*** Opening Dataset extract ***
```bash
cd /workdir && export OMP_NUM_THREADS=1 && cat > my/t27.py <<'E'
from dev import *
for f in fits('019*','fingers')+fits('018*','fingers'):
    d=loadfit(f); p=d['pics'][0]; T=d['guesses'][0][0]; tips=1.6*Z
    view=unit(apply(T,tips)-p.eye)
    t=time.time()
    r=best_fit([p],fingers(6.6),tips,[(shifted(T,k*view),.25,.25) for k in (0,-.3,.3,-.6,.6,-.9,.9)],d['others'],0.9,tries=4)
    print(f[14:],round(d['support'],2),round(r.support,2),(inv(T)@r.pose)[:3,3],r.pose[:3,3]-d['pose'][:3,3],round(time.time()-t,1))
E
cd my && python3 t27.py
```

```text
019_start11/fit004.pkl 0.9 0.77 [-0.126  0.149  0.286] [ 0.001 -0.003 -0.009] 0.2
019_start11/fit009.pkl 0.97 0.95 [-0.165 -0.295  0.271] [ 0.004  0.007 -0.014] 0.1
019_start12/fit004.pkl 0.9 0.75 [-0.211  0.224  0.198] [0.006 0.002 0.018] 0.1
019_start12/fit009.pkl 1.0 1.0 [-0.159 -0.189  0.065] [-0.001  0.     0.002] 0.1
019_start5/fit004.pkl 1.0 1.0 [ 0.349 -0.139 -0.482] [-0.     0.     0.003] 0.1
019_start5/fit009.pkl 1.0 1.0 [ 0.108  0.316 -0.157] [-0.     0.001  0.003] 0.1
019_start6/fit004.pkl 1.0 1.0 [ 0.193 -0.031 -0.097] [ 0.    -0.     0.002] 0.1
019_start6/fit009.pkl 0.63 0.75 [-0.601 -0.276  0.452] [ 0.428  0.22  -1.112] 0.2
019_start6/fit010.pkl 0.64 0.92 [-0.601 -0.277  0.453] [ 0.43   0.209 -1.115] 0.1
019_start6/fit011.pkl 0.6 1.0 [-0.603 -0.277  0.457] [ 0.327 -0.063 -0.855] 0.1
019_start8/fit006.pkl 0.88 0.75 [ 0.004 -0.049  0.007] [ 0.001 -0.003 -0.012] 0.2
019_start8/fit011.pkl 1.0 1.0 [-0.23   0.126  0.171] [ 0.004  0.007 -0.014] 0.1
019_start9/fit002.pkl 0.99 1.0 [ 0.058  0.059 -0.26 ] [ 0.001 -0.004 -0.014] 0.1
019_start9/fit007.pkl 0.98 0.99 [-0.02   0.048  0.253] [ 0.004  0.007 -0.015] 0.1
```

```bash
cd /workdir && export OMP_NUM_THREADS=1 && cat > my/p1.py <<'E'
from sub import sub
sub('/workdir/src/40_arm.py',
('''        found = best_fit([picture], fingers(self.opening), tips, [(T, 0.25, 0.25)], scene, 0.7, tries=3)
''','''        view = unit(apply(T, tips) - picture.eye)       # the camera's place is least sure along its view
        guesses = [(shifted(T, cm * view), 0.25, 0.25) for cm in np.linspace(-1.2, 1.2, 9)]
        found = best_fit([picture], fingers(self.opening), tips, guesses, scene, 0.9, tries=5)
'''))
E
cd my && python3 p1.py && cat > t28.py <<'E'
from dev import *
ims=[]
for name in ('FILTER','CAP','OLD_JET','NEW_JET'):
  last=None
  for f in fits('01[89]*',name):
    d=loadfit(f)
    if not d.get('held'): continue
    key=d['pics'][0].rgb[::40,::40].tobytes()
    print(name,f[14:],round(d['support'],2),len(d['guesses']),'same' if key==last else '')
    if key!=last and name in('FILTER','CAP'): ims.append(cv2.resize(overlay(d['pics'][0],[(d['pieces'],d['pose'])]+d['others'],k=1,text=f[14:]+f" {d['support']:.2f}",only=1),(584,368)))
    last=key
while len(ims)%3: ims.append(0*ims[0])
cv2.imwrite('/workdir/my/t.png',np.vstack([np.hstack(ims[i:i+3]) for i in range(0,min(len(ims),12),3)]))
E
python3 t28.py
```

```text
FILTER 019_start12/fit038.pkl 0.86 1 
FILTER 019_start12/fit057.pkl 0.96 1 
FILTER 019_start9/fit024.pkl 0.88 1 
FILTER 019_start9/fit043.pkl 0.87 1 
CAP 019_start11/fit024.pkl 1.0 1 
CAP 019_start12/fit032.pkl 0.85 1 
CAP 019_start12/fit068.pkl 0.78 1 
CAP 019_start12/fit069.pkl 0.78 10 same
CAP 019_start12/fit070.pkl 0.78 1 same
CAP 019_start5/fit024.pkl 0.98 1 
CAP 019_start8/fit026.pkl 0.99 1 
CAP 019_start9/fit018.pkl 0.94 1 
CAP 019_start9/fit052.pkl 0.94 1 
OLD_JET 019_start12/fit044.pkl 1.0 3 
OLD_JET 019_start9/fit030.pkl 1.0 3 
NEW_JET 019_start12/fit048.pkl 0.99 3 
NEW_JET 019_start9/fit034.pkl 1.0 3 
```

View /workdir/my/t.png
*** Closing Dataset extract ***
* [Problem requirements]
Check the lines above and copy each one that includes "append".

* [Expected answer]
    if key!=last and name in('FILTER','CAP'): ims.append(cv2.resize(overlay(d['pics'][0],[(d['pieces'],d['pose'])]+d['others'],k=1,text=f[14:]+f" {d['support']:.2f}",only=1),(584,368)))
while len(ims)%3: ims.append(0*ims[0])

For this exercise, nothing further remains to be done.